Talvez a página do livro a que você se apegue mais...
Ou talvez aquelas que você vai menos com a cara...
Antes de tudo memorize que nem todas as páginas são perfeitas...
Mas pelo menos de algumas delas você vai gostar e se apegar mais...
Mesmo que não a entenda por completo, sempre haverá um conflito.
Espero que você saiba como lidar com ele, ou ajuda psicoterapêutica é sempre bem-vinda!
Não atire em você mesmo, espere a vida fazer isso por você!
Talvez ela saiba em que cena entrar :X
Ou sempre pensamos que não... mas os atores reais somos nós e ela é o roteiro inteiro.

Único som que cheguei a ouvir pelas noites de novembro foi o som de minhas lágrimas caindo e se queixando sobre o chão frio.
Sua sorte talvez meu pesadelo presente.
Suas críticas não passam de desculpas pra não se sentir por baixo!
Assuma que não tem justificativas(?)!
Abaixe a cabeça enquanto ouve... Levante-a e me diga que irá melhorar de verdade(?)! Mas de coração. Promete?
Seu coração na maioria das vezes é algo que vai sem freio nenhum.. .

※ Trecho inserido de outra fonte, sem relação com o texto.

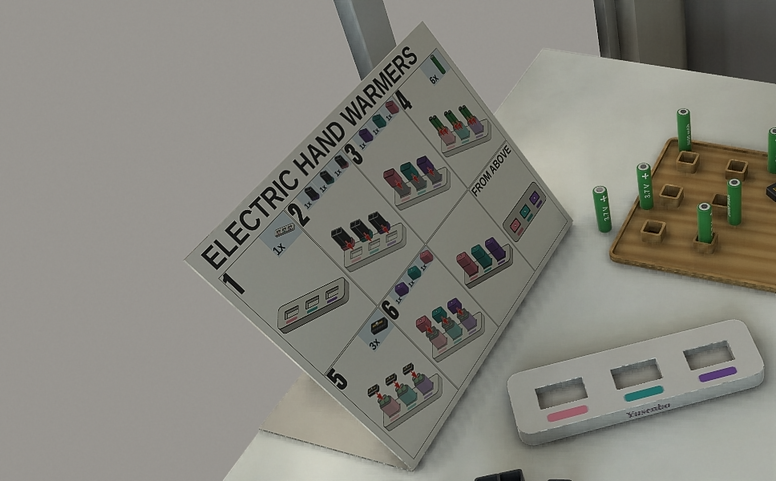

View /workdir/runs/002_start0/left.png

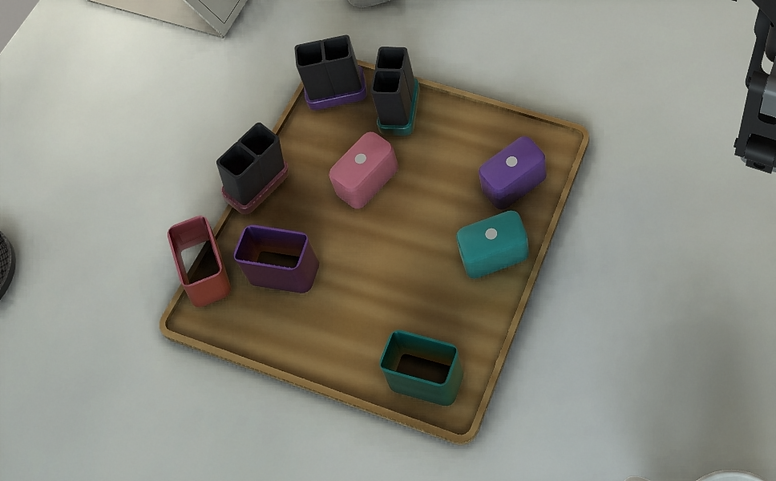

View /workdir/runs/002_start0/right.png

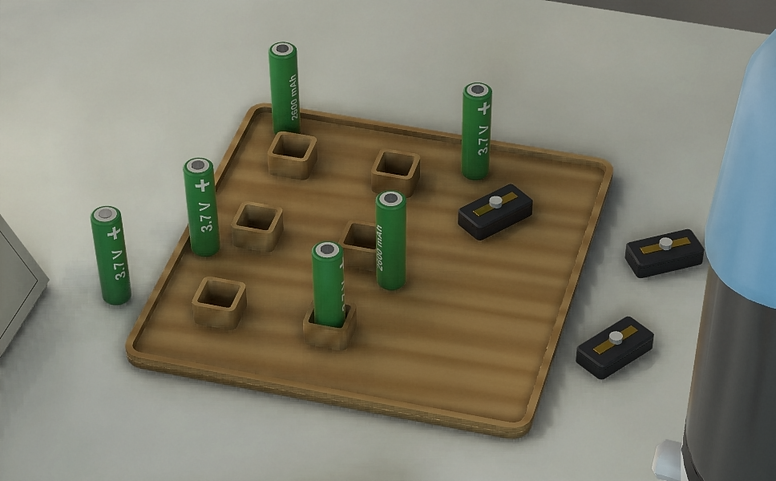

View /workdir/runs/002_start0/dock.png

Tenho medo de um dia ele me atropelar, assassinando-me a única flor de esperança entre nós dois.
Pensei por um tempo estar bastante frio, com tudo. E aí está a questão confusa!
Passei tanto tempo em sessões psicoterapêuticas... É... ajuda é sempre bem-vinda!
Você pensa que irá se ver livre daquilo numa hora, e noutra pensa que é normal. Pensa que é seu crescimento.
Mas logo percebe que não há ninguém assim ao seu redor da mesma faixa etária.
Logo você se transforma em um louco! Rs
Por que sou tão diferente? Pergunto-me!
Vejo uma imagem tão oculta e obscura, algo tão objetivo a seus únicos sonhos e grandes objetivos a cumprir, imagina-se como os tais e já se acha nojento por estar igual, talvez...
Às vezes acha que viaja tanto em sua mente e seu mundinho, que às vezes pensa que não sairá dele. Será mais um deles, com sonhos encravados.
Mas você tem metas, sonhos e objetivos diretos a cumprir e sente que não morrerá se eles não forem cumpridos...
Como cada ser humano vem com seu objetivo, mas às vezes abaixamos nossas cabecinhas e falamos: AFF! Quem pensamos que somos? não iremos sair de nossas casas!
Mas é aí que nos enganamos... Pois se acreditarmos e lutarmos tudo é possível.
Nesta merda maravilhosa de mundo iremos nós mais um passo pra frente...
E se nos tirarem o céu? Pra onde olharemos e lembraremos de nossos amores encravados ou amores realistas e cultivantes?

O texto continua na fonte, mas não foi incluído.